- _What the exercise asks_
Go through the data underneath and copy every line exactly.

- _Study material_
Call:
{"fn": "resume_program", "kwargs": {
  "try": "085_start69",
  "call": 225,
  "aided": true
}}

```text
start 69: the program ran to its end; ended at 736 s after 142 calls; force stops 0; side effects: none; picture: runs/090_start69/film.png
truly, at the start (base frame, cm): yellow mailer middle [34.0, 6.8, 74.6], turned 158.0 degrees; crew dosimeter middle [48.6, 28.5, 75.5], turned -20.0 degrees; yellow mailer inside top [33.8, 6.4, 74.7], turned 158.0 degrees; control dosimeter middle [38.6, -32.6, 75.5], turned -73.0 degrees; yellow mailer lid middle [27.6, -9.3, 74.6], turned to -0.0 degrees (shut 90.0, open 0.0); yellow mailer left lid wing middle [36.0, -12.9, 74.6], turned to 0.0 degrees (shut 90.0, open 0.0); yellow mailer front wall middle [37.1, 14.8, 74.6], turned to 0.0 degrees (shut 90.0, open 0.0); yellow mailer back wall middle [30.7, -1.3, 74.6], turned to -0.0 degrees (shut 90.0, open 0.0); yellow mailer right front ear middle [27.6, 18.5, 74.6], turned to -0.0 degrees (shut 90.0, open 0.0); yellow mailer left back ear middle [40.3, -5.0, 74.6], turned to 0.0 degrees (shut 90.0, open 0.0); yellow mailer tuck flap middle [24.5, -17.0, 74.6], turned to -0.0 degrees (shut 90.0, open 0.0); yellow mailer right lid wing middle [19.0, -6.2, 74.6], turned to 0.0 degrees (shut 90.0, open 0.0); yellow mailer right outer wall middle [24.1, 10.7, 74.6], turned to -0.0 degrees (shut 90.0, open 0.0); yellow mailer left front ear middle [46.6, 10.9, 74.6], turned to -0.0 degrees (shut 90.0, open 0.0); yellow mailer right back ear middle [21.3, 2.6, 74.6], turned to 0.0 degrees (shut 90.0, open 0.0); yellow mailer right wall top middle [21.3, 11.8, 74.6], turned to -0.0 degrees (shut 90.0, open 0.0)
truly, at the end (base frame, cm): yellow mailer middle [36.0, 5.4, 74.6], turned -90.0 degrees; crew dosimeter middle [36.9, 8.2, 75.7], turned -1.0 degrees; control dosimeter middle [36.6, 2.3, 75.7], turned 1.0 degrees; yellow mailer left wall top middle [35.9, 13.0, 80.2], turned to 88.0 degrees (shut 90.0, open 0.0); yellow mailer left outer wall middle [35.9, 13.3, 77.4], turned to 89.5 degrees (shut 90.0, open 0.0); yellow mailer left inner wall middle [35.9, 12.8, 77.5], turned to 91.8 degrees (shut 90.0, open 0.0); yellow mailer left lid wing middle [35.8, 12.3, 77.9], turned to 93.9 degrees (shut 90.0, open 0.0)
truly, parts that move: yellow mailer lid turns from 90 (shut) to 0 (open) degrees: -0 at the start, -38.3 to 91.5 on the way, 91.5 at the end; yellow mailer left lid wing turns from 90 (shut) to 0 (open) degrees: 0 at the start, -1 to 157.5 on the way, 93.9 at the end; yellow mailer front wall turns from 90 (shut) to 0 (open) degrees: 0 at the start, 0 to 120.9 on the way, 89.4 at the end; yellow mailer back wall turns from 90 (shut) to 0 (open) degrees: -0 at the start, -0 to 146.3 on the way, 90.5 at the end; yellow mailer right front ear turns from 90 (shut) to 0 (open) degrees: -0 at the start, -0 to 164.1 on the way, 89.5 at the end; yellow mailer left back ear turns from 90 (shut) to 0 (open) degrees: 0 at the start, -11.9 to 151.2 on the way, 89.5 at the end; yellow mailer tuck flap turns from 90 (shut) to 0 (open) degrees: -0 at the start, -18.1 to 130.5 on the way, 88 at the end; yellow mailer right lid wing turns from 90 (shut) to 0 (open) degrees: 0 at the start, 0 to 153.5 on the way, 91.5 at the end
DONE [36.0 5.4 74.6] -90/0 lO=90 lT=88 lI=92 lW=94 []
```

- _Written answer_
Call:
{"fn": "resume_program", "kwargs": {
  "try": "085_start69",
  "call": 225,
  "aided": true
}}

```text
start 69: the program ran to its end; ended at 736 s after 142 calls; force stops 0; side effects: none; picture: runs/090_start69/film.png
truly, at the start (base frame, cm): yellow mailer middle [34.0, 6.8, 74.6], turned 158.0 degrees; crew dosimeter middle [48.6, 28.5, 75.5], turned -20.0 degrees; yellow mailer inside top [33.8, 6.4, 74.7], turned 158.0 degrees; control dosimeter middle [38.6, -32.6, 75.5], turned -73.0 degrees; yellow mailer lid middle [27.6, -9.3, 74.6], turned to -0.0 degrees (shut 90.0, open 0.0); yellow mailer left lid wing middle [36.0, -12.9, 74.6], turned to 0.0 degrees (shut 90.0, open 0.0); yellow mailer front wall middle [37.1, 14.8, 74.6], turned to 0.0 degrees (shut 90.0, open 0.0); yellow mailer back wall middle [30.7, -1.3, 74.6], turned to -0.0 degrees (shut 90.0, open 0.0); yellow mailer right front ear middle [27.6, 18.5, 74.6], turned to -0.0 degrees (shut 90.0, open 0.0); yellow mailer left back ear middle [40.3, -5.0, 74.6], turned to 0.0 degrees (shut 90.0, open 0.0); yellow mailer tuck flap middle [24.5, -17.0, 74.6], turned to -0.0 degrees (shut 90.0, open 0.0); yellow mailer right lid wing middle [19.0, -6.2, 74.6], turned to 0.0 degrees (shut 90.0, open 0.0); yellow mailer right outer wall middle [24.1, 10.7, 74.6], turned to -0.0 degrees (shut 90.0, open 0.0); yellow mailer left front ear middle [46.6, 10.9, 74.6], turned to -0.0 degrees (shut 90.0, open 0.0); yellow mailer right back ear middle [21.3, 2.6, 74.6], turned to 0.0 degrees (shut 90.0, open 0.0); yellow mailer right wall top middle [21.3, 11.8, 74.6], turned to -0.0 degrees (shut 90.0, open 0.0)
truly, at the end (base frame, cm): yellow mailer middle [36.0, 5.4, 74.6], turned -90.0 degrees; crew dosimeter middle [36.9, 8.2, 75.7], turned -1.0 degrees; control dosimeter middle [36.6, 2.3, 75.7], turned 1.0 degrees; yellow mailer left wall top middle [35.9, 13.0, 80.2], turned to 88.0 degrees (shut 90.0, open 0.0); yellow mailer left outer wall middle [35.9, 13.3, 77.4], turned to 89.5 degrees (shut 90.0, open 0.0); yellow mailer left inner wall middle [35.9, 12.8, 77.5], turned to 91.8 degrees (shut 90.0, open 0.0); yellow mailer left lid wing middle [35.8, 12.3, 77.9], turned to 93.9 degrees (shut 90.0, open 0.0)
truly, parts that move: yellow mailer lid turns from 90 (shut) to 0 (open) degrees: -0 at the start, -38.3 to 91.5 on the way, 91.5 at the end; yellow mailer left lid wing turns from 90 (shut) to 0 (open) degrees: 0 at the start, -1 to 157.5 on the way, 93.9 at the end; yellow mailer front wall turns from 90 (shut) to 0 (open) degrees: 0 at the start, 0 to 120.9 on the way, 89.4 at the end; yellow mailer back wall turns from 90 (shut) to 0 (open) degrees: -0 at the start, -0 to 146.3 on the way, 90.5 at the end; yellow mailer right front ear turns from 90 (shut) to 0 (open) degrees: -0 at the start, -0 to 164.1 on the way, 89.5 at the end; yellow mailer left back ear turns from 90 (shut) to 0 (open) degrees: 0 at the start, -11.9 to 151.2 on the way, 89.5 at the end; yellow mailer tuck flap turns from 90 (shut) to 0 (open) degrees: -0 at the start, -18.1 to 130.5 on the way, 88 at the end; yellow mailer right lid wing turns from 90 (shut) to 0 (open) degrees: 0 at the start, 0 to 153.5 on the way, 91.5 at the end
DONE [36.0 5.4 74.6] -90/0 lO=90 lT=88 lI=92 lW=94 []
```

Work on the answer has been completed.